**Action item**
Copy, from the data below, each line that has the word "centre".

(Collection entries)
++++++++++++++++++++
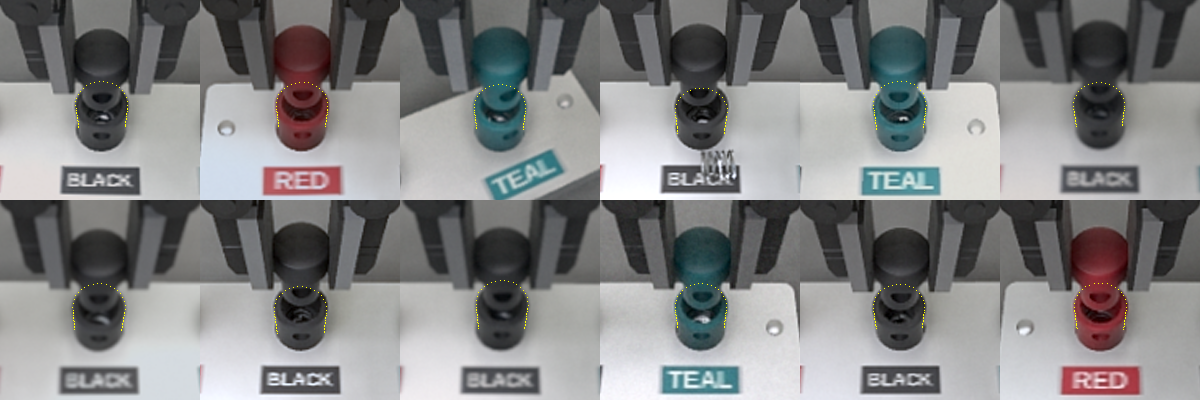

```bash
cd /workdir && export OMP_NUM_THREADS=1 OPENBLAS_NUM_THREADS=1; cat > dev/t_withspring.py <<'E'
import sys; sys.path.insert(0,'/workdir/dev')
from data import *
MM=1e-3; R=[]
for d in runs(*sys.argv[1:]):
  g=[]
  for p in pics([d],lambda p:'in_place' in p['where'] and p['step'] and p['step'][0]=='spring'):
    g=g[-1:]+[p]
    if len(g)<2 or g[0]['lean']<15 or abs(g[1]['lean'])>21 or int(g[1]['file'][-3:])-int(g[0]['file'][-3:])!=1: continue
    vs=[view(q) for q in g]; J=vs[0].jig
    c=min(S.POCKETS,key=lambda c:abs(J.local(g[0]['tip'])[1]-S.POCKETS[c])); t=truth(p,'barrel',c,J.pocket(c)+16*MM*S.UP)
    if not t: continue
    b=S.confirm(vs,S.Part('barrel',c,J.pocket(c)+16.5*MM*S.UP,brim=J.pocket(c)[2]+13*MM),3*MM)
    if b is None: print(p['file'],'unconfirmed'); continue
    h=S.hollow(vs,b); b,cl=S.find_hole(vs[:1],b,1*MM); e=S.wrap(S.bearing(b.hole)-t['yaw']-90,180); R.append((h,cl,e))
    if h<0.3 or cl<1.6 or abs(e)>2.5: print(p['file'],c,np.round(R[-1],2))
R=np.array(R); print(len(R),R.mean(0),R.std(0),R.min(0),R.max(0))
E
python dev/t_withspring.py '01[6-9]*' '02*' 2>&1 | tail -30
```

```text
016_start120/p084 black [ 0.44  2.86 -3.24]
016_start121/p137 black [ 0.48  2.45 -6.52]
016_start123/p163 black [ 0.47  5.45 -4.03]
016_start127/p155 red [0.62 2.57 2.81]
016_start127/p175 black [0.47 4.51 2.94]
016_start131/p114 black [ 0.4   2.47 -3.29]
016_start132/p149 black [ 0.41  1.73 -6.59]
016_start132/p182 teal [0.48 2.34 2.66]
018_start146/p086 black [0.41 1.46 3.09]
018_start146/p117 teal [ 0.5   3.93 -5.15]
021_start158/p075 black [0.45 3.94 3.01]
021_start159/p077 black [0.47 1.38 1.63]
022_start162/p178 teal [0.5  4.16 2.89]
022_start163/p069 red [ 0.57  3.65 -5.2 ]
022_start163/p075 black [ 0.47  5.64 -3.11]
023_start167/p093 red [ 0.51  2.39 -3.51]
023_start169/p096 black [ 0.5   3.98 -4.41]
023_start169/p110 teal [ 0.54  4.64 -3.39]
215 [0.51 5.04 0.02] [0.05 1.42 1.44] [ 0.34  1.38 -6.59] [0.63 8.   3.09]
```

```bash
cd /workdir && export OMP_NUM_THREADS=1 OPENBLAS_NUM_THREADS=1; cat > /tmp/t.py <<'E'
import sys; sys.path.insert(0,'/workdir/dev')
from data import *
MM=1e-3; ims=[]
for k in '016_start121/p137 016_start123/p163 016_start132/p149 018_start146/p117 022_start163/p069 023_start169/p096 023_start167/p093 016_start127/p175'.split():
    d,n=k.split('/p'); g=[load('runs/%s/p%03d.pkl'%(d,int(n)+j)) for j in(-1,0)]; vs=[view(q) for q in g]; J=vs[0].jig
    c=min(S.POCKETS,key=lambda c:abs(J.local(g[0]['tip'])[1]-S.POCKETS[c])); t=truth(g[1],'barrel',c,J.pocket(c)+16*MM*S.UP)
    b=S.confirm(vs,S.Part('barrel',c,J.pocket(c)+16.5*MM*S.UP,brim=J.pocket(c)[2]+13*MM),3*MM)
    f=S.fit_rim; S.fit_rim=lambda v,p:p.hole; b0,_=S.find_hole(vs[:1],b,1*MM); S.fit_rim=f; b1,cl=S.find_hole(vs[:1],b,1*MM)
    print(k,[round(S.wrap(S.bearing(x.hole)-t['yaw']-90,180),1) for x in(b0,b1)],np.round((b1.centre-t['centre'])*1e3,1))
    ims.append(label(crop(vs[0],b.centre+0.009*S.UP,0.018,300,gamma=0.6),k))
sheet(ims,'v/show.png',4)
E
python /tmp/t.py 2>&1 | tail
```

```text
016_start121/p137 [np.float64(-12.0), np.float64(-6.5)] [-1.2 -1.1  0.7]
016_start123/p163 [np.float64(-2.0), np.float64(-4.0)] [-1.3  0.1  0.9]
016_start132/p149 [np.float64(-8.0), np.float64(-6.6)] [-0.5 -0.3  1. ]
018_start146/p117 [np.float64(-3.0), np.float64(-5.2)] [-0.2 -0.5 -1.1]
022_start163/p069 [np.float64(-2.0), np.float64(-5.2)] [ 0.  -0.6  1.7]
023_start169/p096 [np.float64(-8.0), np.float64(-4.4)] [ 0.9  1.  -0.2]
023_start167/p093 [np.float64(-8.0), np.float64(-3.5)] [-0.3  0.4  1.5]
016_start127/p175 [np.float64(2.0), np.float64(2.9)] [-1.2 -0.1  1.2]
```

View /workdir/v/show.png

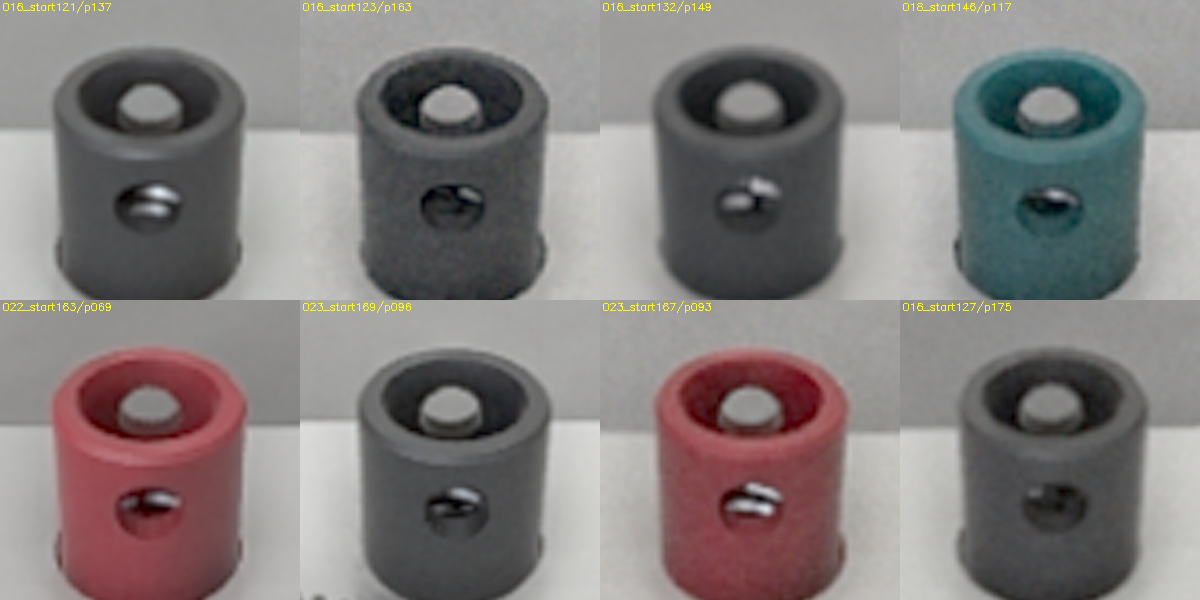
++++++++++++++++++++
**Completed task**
    print(k,[round(S.wrap(S.bearing(x.hole)-t['yaw']-90,180),1) for x in(b0,b1)],np.round((b1.centre-t['centre'])*1e3,1))
    ims.append(label(crop(vs[0],b.centre+0.009*S.UP,0.018,300,gamma=0.6),k))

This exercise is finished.